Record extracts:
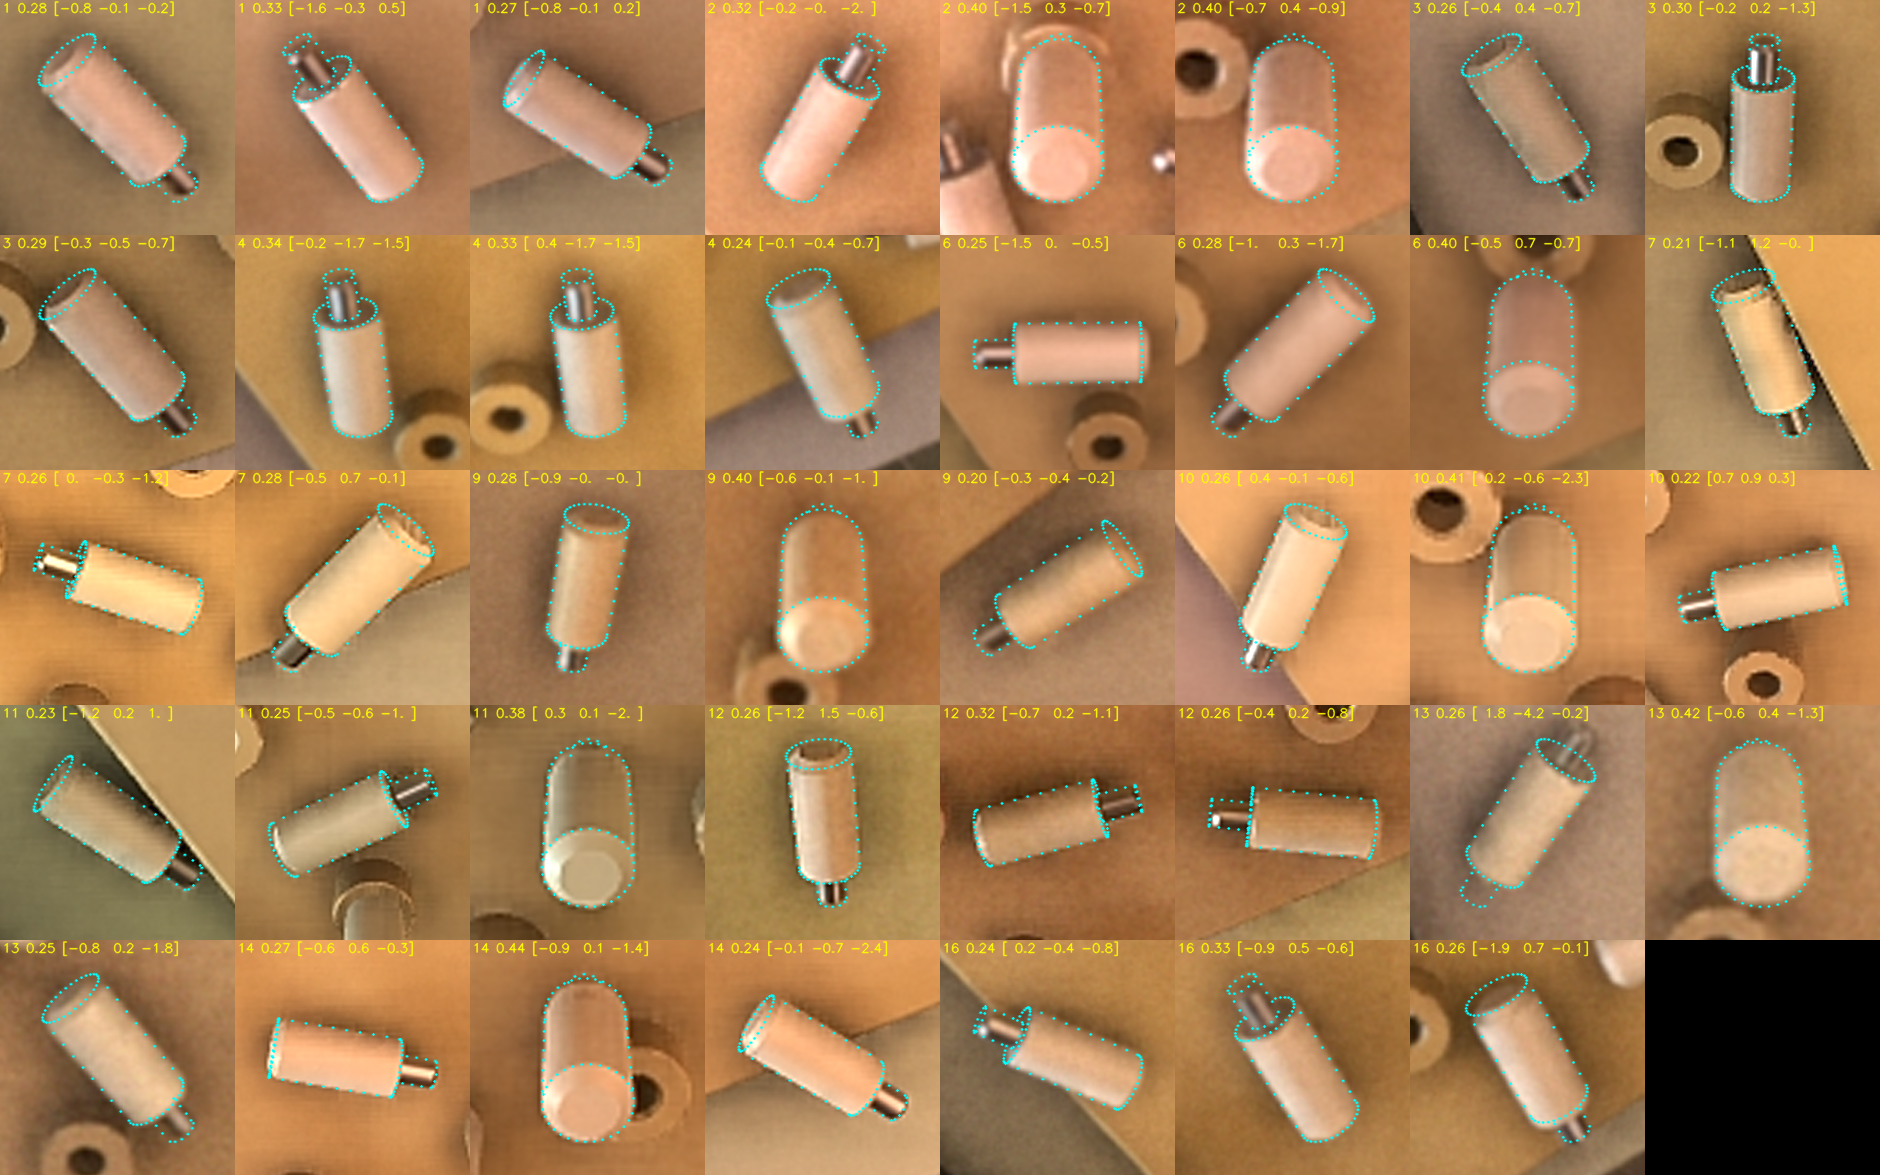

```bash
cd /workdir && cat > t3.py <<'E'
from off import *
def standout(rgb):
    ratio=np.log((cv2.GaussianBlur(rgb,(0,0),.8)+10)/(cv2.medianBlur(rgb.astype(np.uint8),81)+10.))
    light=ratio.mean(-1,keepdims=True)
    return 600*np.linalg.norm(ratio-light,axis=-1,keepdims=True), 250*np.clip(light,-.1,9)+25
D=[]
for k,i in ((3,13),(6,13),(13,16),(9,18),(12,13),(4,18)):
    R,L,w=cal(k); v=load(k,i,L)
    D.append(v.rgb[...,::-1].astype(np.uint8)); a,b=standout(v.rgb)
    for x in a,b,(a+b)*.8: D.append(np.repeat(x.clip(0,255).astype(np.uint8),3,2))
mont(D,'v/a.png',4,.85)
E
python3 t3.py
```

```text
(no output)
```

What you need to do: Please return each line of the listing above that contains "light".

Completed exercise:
    light=ratio.mean(-1,keepdims=True)
    return 600*np.linalg.norm(ratio-light,axis=-1,keepdims=True), 250*np.clip(light,-.1,9)+25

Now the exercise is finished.